Back in May, David Streitfeld wrote this article about how, and why, people in the US aren’t paying their mortgages. While it was one of the most troubling articles I have read in a long time, since then, I have spoken with a lot of people who think it’s crazy to make mortgage payments these days. The thinking is that it takes at least two years to foreclose, and when they do foreclose, the house will be sold at auction for a fraction of the cost, and if people have the money, they can pay cash for the house and not need another mortgage and have saved a lot of money.
But as I thought through that, I realized that it meant that people don’t care what their credit rating is. If just about anyone can get a credit card, which seems to be the case, then it starts to look like the credit score the some of us have worked so hard to keep high, is starting to matter less and less in transactions. I realize it’s not quite that simple, but the trend is hard to deny, or ignore.
So just as the once sacred credit rating is now becoming junk, it’s not so surprising that a different way to judge us is emerging. The “reputation score” – that is, how trustworthy we are to participate in a particular transaction.
Jenna Wortham touched on this subject in this article last week, talking about companies like GroupOn, SnapGoods, NeighborGoods, ShareSomeSugar, AirBnB, and KickStarter that allow you to rent things from friends and neighbors in your community. In the specific case in the article, Wortham rented a robotic vacuum cleaner for something like $10 a day. This starts to sound a little bit like Ebay for rentals, and I think it is in many ways, and just as Ebay keeps track of feedback about things you sell through their site through what amounts to a reputation score, these other sites have to do the same.
That all makes perfect sense to me, but there seems to be one problem/opportunity here that’s being overlooked. First of all, a site like SnapGoods only exposes things you want to rent to friends of yours on FaceBook and people you know through MeetUp. That’s probably OK for the younger crowd that has thousands of Facebook friends, but for people in their 40s (like me) it’s more common to have 500 or fewer friends, and I don’t think there’s enough of a marketplace in a pool that size for the model to work. The other side of that is for people in their 20s with 3,000 friends, they can’t know and trust all of those people, so there’s a flaw in the model on that end.

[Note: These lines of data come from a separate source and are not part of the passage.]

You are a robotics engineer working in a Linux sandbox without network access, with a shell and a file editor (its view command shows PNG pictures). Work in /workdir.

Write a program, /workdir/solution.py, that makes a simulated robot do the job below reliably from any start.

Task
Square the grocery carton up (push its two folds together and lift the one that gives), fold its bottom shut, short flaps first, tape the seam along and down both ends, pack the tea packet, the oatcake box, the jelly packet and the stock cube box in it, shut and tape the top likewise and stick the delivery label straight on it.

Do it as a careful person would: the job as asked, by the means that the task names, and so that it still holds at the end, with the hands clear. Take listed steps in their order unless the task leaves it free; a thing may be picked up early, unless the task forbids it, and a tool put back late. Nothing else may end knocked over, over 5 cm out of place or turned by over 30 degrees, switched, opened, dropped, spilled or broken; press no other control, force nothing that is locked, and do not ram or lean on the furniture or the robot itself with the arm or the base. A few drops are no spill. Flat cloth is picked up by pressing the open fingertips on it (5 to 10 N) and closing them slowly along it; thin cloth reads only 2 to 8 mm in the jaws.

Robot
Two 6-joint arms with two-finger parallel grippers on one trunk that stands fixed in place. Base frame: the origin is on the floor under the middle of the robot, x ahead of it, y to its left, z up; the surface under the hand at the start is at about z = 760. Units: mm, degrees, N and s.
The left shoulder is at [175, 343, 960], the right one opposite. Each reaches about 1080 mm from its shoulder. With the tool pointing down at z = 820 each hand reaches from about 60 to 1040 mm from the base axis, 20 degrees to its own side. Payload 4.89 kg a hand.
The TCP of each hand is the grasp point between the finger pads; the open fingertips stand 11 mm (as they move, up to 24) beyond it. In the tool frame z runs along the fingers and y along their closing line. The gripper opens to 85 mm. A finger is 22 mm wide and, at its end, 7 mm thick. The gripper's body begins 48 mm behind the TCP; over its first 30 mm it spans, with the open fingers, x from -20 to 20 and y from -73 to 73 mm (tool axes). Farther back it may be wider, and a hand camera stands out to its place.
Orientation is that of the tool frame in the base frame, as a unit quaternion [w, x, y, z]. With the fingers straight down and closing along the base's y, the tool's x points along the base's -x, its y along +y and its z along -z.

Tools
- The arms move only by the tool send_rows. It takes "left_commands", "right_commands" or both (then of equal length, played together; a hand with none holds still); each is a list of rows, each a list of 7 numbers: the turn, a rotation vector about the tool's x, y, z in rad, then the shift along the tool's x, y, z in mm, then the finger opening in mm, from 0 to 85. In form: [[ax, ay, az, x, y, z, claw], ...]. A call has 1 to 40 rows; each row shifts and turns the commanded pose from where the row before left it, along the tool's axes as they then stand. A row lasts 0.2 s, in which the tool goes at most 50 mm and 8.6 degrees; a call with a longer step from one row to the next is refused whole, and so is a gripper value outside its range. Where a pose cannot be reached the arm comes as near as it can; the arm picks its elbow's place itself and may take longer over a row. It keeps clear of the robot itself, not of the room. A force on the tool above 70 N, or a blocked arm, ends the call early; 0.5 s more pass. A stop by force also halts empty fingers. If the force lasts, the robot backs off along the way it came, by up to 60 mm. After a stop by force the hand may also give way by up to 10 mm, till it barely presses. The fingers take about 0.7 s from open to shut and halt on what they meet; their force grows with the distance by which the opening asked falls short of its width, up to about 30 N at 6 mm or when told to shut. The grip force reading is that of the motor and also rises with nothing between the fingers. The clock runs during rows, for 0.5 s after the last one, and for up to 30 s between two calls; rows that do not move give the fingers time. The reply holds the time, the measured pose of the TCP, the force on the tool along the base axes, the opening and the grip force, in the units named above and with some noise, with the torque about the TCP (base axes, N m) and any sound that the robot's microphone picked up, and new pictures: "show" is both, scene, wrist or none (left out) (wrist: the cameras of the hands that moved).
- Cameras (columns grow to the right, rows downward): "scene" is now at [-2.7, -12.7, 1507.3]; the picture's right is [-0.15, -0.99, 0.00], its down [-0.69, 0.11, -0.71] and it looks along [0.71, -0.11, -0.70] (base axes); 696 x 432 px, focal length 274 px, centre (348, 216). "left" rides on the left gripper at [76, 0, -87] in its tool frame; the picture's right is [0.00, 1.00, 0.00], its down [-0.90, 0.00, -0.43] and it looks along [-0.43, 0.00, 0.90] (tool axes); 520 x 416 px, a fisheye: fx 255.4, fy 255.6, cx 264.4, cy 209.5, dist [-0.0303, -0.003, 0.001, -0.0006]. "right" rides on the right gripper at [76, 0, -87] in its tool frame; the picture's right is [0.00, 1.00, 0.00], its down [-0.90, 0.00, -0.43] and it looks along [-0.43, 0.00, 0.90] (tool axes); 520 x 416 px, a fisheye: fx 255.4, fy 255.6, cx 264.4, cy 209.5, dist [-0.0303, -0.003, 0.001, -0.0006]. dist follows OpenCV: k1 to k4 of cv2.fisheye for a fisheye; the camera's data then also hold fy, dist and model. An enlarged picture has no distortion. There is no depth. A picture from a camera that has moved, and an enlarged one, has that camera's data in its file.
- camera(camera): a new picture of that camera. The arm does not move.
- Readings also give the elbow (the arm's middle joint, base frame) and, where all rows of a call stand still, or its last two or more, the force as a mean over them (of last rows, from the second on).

But the bigger issue is that if all of these sites have their own reputation score tracker, shouldn’t there be some reputation aggregation going on, like a credit rating, so we can go to one place to see what the person can be trusted to do. In this case it has to be a little bit more complex, because there’s reputation for paying (large amounts, and small amounts), being on time, taking good care of the things that they rent, and so forth, but it’s not all that complex. So there needs to be some rethinking there, but I would suggest that there be something like MyIDPal (a little bit like PayPal) that allows you to protect your identity, and transact while adding more nuance to your reputation.
I bet in a year or two there’s a service (even a standard?) for managing reputation scores that places like SnapGoods will have to, well, snap to, so that people can trust the transaction.
-Ric
I heard that the restaurant chain Pizza Hut just decided to lower the price of their smallest pizza to $8, from $10. I couldn’t help but wonder who cares about saving $2 on dinner so much so that if the pizza was $10 yesterday they would have chosen something else for dinner, but now that it’s $8, they are there. Of course it’s an incomplete math problem if you stop there. Unless a person is in a food court where they are choosing between Pizza Hut, a teriyaki chicken place, and a Mexican place, that’s one thing, but in most cases, there is time involved in going to the Pizza Hut, and probably the gas (if you aren’t taking the bus). These things add up, and while I doubt many people calculate all of these things when they make their decision, it strikes me as a bold assumption on the part of the Pizza Hut folks that by changing nothing else, lowering the cost of their product will bring more customers. No change in the quality of the ingredients, no change in the recipe, no change in the location of the restaurant, no change in how clean the restaurant is, no change in how friendly the employees of the restaurant are, or the hours of operation.
Amazon Prime’s fee is a little bit like paying for an upgrade on a flight when you don’t have enough miles or awards to do it for free. If you buy enough from amazon, you get free two day shipping for everything you buy, which is GREAT. If you don’t have enough purchases, they will charge you for the service. In my case, I rarely care whether the products arrive in two days or ten days, so I would never pay for Prime. It would be one thing if I were buying perishable goods or if I were a last minute gift shopper or something like that, but I would never pay to be a Prime customer. Having said that, it makes sense to me that Amazon charges people for this if they don’t “earn” it, but there is an actual cost to shipping, and I wonder how they calculate how much to charge? They must crunch the numbers to look at the total actual cost and then divide that by some number of customers that don’t earn it. You could also do it based on the number of packages, but because of the wide range of quantities purchased by customers, that’s probably not as good a metric. Anyway . . . I would be curious to know where the number comes from.